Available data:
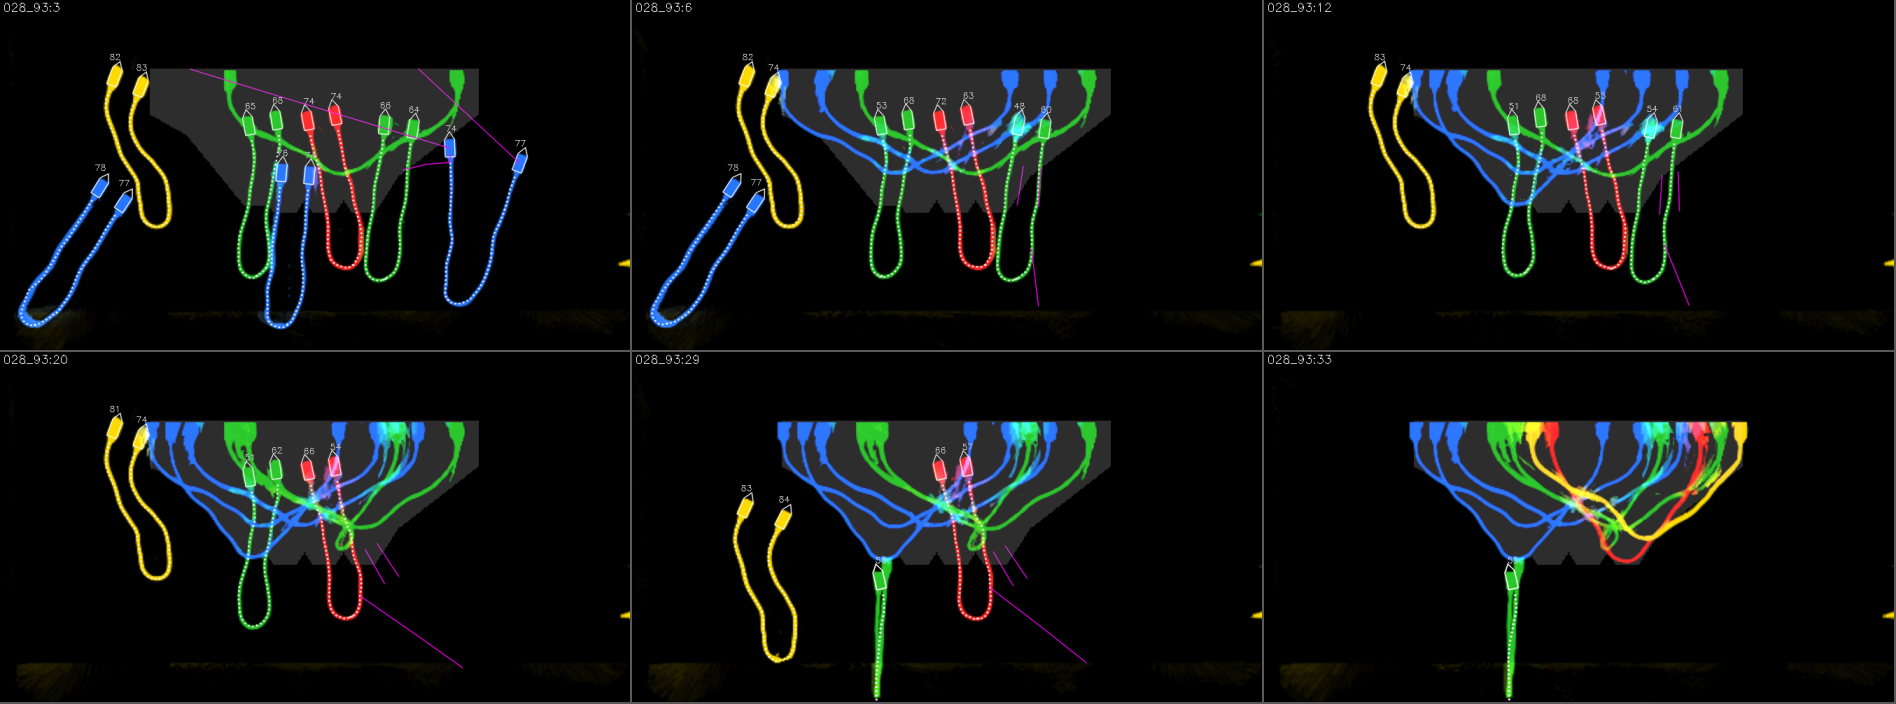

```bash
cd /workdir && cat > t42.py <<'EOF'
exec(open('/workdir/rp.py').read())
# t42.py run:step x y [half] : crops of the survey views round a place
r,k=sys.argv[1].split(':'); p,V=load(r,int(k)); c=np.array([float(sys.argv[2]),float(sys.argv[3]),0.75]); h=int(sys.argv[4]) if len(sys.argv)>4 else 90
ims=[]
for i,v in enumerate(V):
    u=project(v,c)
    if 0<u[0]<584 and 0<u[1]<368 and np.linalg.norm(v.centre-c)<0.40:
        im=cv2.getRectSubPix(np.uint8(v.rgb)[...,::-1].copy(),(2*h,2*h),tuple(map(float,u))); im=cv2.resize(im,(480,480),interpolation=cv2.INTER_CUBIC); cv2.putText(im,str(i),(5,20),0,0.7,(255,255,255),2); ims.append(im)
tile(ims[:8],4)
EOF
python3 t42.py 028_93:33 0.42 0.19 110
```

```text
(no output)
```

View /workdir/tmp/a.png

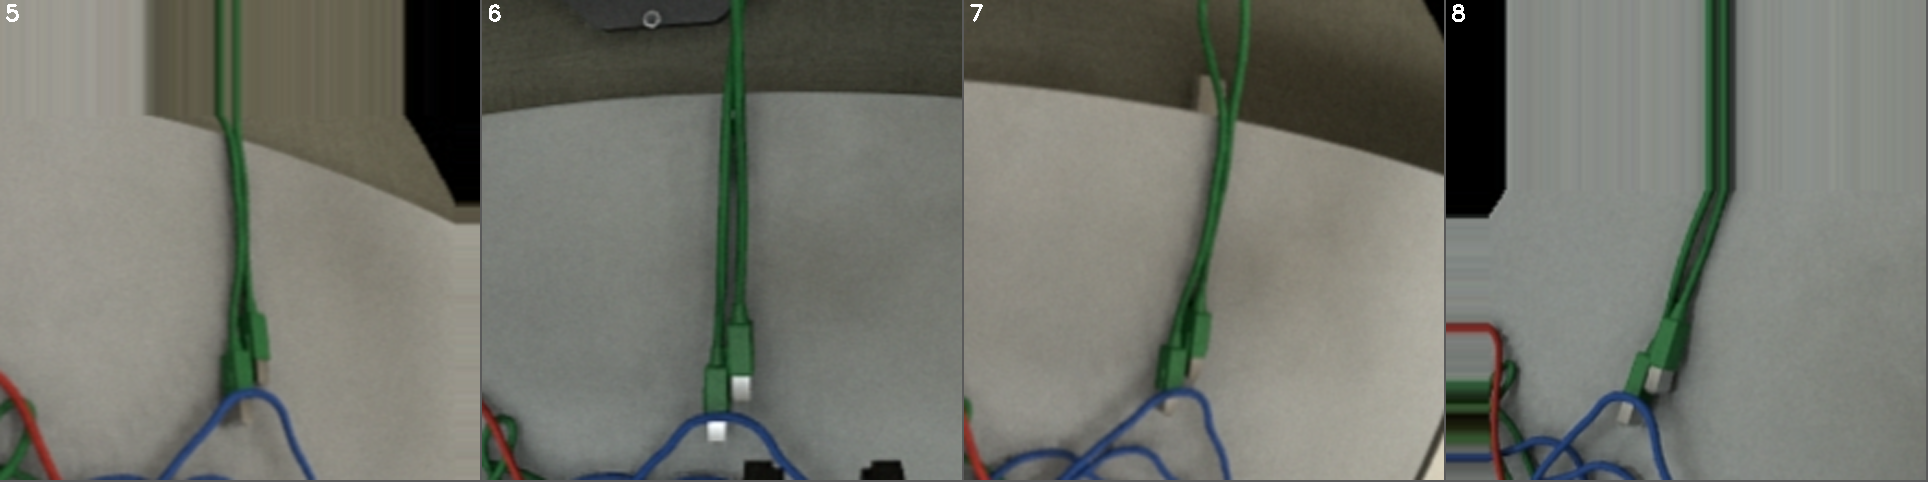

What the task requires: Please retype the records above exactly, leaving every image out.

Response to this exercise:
```bash
cd /workdir && cat > t42.py <<'EOF'
exec(open('/workdir/rp.py').read())
# t42.py run:step x y [half] : crops of the survey views round a place
r,k=sys.argv[1].split(':'); p,V=load(r,int(k)); c=np.array([float(sys.argv[2]),float(sys.argv[3]),0.75]); h=int(sys.argv[4]) if len(sys.argv)>4 else 90
ims=[]
for i,v in enumerate(V):
    u=project(v,c)
    if 0<u[0]<584 and 0<u[1]<368 and np.linalg.norm(v.centre-c)<0.40:
        im=cv2.getRectSubPix(np.uint8(v.rgb)[...,::-1].copy(),(2*h,2*h),tuple(map(float,u))); im=cv2.resize(im,(480,480),interpolation=cv2.INTER_CUBIC); cv2.putText(im,str(i),(5,20),0,0.7,(255,255,255),2); ims.append(im)
tile(ims[:8],4)
EOF
python3 t42.py 028_93:33 0.42 0.19 110
```

```text
(no output)
```

View /workdir/tmp/a.png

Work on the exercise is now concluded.